O som da queda de uma moeda mencionada acima , a 2.0m, é ouvida com 53db e teoricamente deveria perder com os 56m de afastamento, 20 log 56:2 = 29db, e ser ouvida a esta distância com 53-29 = 24db, - o que não se dá na realidade. O som da queda da moeda é ouvido claramente com 30 a 32 db, ou seja, a propagação do som no Teatro Grego é maior do que deveria ser em área "ao ar livre". Deve-se notar que até agora não houve menção de qualquer elemento refletor no fundo do palco. Realmente, existiam na maioria dos teatros atrás do palco (Skéné) construções geralmente ornadas com colunas e que serviam de fundo para o desenvolvimento da ação cênica. O teatro Odeon, em Atenas, possui esta parede perfeitamente conservada e restaurada. Vem aí a pergunta: qual é o verdadeiro valor acústico das denominadas "Conchas Acústicas", ultimamente em moda no Brasil ? Do acima exposto nota-se que existem grande número de fatores que influíram na formação do estado acústico do Teatro Grego; comparando-os um a um com as das construções das nossas " Conchas" é possível compreender o porquê da insuficiência das mesmas. Localizadas freqüentemente no centro das cidades, expostas a intensos ruídos (60 a 80 db), enquanto o mesmo nos Teatro Gregos não ultrapassa os 30db, estas "Conchas" apresentam formas geralmente erradas; não há cuidados na sua orientação com relação a ventos e muito menos considerações térmicas. O resultado, como é de esperar, é insatisfatório. Uma "Concha Acústica" quando bem projetada oferece as seguintes vantagens: audibilidade necessária para os músicos de uma orquestra - eles ouvem bem uns aos outros - , aumento de nível de som emitido, o qual varia entre 3 e 5 db (no máximo); certa proteção de sol e chuva.

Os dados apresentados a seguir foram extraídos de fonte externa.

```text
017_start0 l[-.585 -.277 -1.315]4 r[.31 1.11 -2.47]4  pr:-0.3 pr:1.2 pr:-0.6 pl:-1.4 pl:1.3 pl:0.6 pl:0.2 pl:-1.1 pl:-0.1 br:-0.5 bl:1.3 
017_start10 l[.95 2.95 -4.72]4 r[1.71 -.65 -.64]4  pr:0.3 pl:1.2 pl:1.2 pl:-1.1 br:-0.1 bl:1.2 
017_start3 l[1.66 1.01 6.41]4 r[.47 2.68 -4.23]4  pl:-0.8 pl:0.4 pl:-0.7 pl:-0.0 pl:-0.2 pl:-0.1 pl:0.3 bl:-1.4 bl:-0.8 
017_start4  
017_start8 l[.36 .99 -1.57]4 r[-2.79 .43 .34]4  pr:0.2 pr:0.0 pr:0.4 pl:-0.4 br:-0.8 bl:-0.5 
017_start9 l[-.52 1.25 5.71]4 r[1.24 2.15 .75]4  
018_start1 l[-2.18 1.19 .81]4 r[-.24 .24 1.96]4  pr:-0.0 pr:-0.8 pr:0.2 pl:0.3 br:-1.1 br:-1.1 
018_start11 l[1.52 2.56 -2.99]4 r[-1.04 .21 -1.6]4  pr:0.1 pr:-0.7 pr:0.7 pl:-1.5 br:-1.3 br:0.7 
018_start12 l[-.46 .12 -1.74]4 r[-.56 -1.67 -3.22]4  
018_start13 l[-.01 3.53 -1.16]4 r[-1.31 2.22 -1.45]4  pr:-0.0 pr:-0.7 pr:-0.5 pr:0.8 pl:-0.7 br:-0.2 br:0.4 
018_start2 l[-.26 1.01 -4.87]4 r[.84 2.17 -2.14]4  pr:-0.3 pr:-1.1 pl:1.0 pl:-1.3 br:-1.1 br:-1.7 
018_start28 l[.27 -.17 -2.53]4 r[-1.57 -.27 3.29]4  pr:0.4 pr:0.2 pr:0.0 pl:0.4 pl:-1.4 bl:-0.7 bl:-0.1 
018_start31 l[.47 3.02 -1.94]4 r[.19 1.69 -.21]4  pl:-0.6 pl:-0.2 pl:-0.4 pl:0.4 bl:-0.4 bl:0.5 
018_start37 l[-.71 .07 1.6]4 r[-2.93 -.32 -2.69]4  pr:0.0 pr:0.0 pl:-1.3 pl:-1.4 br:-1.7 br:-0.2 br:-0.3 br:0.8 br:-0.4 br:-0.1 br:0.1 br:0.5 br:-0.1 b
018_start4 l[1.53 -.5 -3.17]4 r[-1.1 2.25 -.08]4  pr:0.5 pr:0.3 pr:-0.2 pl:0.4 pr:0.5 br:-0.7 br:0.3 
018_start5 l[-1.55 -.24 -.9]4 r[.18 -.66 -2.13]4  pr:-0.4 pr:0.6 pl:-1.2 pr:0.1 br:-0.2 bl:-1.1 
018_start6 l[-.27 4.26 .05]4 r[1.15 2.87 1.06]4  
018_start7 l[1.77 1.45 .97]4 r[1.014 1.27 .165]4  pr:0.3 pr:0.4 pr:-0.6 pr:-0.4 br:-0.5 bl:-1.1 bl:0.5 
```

No começo desta exposição foram mencionados "vasos ressonantes" descritos por Vitruvius (25 A.C.). Não se tem notícias de seu uso em auditórios ao ar livre modernos. Talvez a única experiência que se conhece foi realizada pelo autor deste em Campinas, Parque Taquaral, no chamado Auditório "Beethoven", onde todos os assentos são formados por caixas ressonantes com frequências variáveis. O teste inicial foi efetuado m câmara anecóica, que permitiu a comprovação da veracidade do fenômeno. Um ressoador sem material absorvente no seu interior amplia o som que encontra. Esta ampliação é ouvida somente a curta distância do ressoador, 0,50 a 1,00m, e se dá somente em baixas frequências (100 a 300 Hz), porém é extremamente importante ao ar livre onde a música tem uma qualidade muito "seca".